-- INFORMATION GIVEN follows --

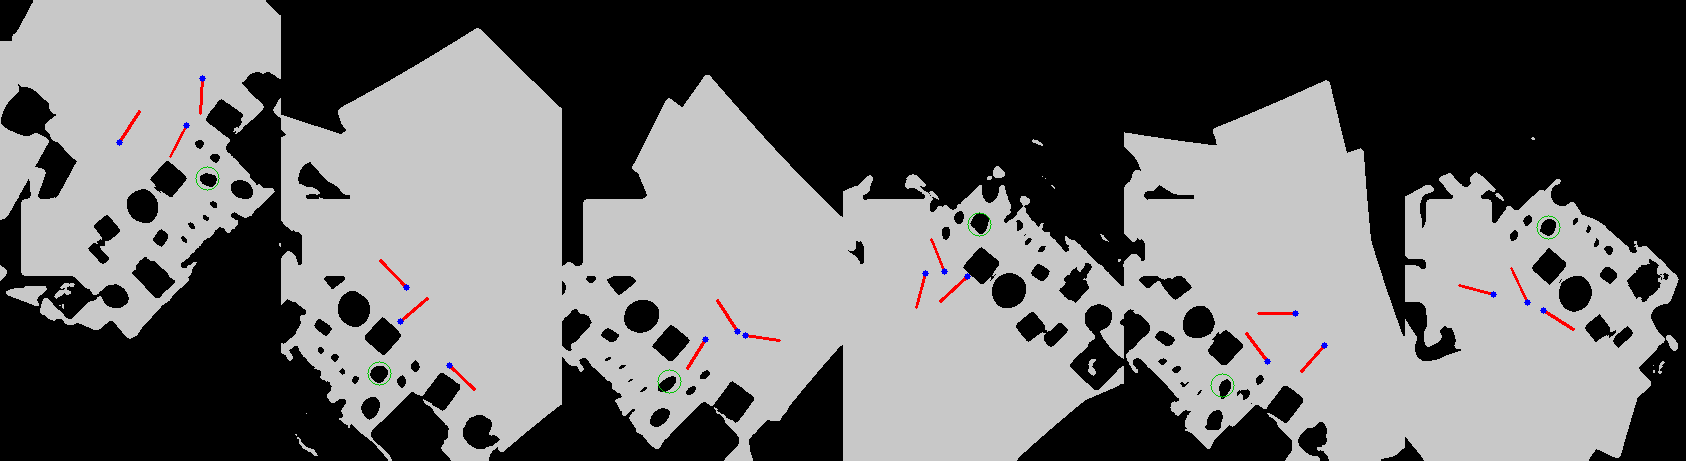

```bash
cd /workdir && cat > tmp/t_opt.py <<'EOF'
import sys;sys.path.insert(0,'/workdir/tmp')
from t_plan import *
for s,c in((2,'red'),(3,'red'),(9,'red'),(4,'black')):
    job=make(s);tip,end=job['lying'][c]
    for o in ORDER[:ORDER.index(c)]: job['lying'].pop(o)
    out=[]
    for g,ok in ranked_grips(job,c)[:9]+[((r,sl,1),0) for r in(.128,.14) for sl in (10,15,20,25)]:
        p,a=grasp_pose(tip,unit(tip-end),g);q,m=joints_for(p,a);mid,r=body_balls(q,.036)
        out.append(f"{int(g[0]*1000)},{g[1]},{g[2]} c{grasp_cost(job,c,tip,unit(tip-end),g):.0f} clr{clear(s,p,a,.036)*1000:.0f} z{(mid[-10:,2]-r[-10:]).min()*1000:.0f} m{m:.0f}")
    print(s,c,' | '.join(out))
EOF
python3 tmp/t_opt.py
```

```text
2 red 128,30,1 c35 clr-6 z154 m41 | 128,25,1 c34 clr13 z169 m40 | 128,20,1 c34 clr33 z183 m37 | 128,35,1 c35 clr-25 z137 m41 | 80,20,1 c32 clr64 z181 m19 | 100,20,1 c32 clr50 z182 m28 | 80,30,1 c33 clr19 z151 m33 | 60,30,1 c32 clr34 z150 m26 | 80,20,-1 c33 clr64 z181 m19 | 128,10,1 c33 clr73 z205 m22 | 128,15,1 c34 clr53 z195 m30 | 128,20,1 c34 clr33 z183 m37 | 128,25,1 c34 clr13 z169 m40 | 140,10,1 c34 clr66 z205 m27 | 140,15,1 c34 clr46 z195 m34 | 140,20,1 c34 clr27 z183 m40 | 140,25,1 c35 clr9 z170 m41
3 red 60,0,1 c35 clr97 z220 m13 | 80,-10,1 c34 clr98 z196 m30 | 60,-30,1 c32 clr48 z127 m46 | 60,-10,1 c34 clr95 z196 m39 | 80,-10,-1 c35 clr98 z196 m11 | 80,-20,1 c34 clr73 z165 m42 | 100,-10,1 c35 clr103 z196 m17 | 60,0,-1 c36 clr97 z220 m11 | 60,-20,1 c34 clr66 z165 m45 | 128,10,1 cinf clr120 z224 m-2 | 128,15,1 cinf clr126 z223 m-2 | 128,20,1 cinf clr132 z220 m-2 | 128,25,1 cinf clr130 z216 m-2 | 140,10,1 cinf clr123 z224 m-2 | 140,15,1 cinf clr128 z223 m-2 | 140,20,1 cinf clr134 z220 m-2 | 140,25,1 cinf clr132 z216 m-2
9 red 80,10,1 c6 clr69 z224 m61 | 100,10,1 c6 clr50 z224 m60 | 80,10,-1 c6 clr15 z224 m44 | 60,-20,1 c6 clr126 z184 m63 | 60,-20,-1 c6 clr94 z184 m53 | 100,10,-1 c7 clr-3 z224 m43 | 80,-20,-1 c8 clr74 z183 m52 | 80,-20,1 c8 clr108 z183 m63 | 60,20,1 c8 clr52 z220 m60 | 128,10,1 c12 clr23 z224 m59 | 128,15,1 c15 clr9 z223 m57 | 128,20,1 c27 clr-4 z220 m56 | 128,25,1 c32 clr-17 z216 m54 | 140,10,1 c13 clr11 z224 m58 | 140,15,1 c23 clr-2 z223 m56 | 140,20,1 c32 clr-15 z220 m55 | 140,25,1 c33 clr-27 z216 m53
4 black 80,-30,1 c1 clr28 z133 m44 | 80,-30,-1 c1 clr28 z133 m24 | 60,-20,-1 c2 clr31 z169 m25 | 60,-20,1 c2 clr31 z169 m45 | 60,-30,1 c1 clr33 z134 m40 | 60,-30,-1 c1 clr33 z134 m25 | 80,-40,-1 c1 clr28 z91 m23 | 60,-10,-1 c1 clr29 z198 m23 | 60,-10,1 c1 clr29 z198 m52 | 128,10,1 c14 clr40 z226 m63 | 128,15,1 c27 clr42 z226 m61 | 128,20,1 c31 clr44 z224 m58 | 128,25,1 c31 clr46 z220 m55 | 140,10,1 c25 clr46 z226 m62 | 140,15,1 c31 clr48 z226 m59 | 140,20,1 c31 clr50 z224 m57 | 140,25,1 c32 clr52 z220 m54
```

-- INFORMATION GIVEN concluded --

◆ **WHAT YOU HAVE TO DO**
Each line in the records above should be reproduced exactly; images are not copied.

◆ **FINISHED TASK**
```bash
cd /workdir && cat > tmp/t_opt.py <<'EOF'
import sys;sys.path.insert(0,'/workdir/tmp')
from t_plan import *
for s,c in((2,'red'),(3,'red'),(9,'red'),(4,'black')):
    job=make(s);tip,end=job['lying'][c]
    for o in ORDER[:ORDER.index(c)]: job['lying'].pop(o)
    out=[]
    for g,ok in ranked_grips(job,c)[:9]+[((r,sl,1),0) for r in(.128,.14) for sl in (10,15,20,25)]:
        p,a=grasp_pose(tip,unit(tip-end),g);q,m=joints_for(p,a);mid,r=body_balls(q,.036)
        out.append(f"{int(g[0]*1000)},{g[1]},{g[2]} c{grasp_cost(job,c,tip,unit(tip-end),g):.0f} clr{clear(s,p,a,.036)*1000:.0f} z{(mid[-10:,2]-r[-10:]).min()*1000:.0f} m{m:.0f}")
    print(s,c,' | '.join(out))
EOF
python3 tmp/t_opt.py
```

```text
2 red 128,30,1 c35 clr-6 z154 m41 | 128,25,1 c34 clr13 z169 m40 | 128,20,1 c34 clr33 z183 m37 | 128,35,1 c35 clr-25 z137 m41 | 80,20,1 c32 clr64 z181 m19 | 100,20,1 c32 clr50 z182 m28 | 80,30,1 c33 clr19 z151 m33 | 60,30,1 c32 clr34 z150 m26 | 80,20,-1 c33 clr64 z181 m19 | 128,10,1 c33 clr73 z205 m22 | 128,15,1 c34 clr53 z195 m30 | 128,20,1 c34 clr33 z183 m37 | 128,25,1 c34 clr13 z169 m40 | 140,10,1 c34 clr66 z205 m27 | 140,15,1 c34 clr46 z195 m34 | 140,20,1 c34 clr27 z183 m40 | 140,25,1 c35 clr9 z170 m41
3 red 60,0,1 c35 clr97 z220 m13 | 80,-10,1 c34 clr98 z196 m30 | 60,-30,1 c32 clr48 z127 m46 | 60,-10,1 c34 clr95 z196 m39 | 80,-10,-1 c35 clr98 z196 m11 | 80,-20,1 c34 clr73 z165 m42 | 100,-10,1 c35 clr103 z196 m17 | 60,0,-1 c36 clr97 z220 m11 | 60,-20,1 c34 clr66 z165 m45 | 128,10,1 cinf clr120 z224 m-2 | 128,15,1 cinf clr126 z223 m-2 | 128,20,1 cinf clr132 z220 m-2 | 128,25,1 cinf clr130 z216 m-2 | 140,10,1 cinf clr123 z224 m-2 | 140,15,1 cinf clr128 z223 m-2 | 140,20,1 cinf clr134 z220 m-2 | 140,25,1 cinf clr132 z216 m-2
9 red 80,10,1 c6 clr69 z224 m61 | 100,10,1 c6 clr50 z224 m60 | 80,10,-1 c6 clr15 z224 m44 | 60,-20,1 c6 clr126 z184 m63 | 60,-20,-1 c6 clr94 z184 m53 | 100,10,-1 c7 clr-3 z224 m43 | 80,-20,-1 c8 clr74 z183 m52 | 80,-20,1 c8 clr108 z183 m63 | 60,20,1 c8 clr52 z220 m60 | 128,10,1 c12 clr23 z224 m59 | 128,15,1 c15 clr9 z223 m57 | 128,20,1 c27 clr-4 z220 m56 | 128,25,1 c32 clr-17 z216 m54 | 140,10,1 c13 clr11 z224 m58 | 140,15,1 c23 clr-2 z223 m56 | 140,20,1 c32 clr-15 z220 m55 | 140,25,1 c33 clr-27 z216 m53
4 black 80,-30,1 c1 clr28 z133 m44 | 80,-30,-1 c1 clr28 z133 m24 | 60,-20,-1 c2 clr31 z169 m25 | 60,-20,1 c2 clr31 z169 m45 | 60,-30,1 c1 clr33 z134 m40 | 60,-30,-1 c1 clr33 z134 m25 | 80,-40,-1 c1 clr28 z91 m23 | 60,-10,-1 c1 clr29 z198 m23 | 60,-10,1 c1 clr29 z198 m52 | 128,10,1 c14 clr40 z226 m63 | 128,15,1 c27 clr42 z226 m61 | 128,20,1 c31 clr44 z224 m58 | 128,25,1 c31 clr46 z220 m55 | 140,10,1 c25 clr46 z226 m62 | 140,15,1 c31 clr48 z226 m59 | 140,20,1 c31 clr50 z224 m57 | 140,25,1 c32 clr52 z220 m54
```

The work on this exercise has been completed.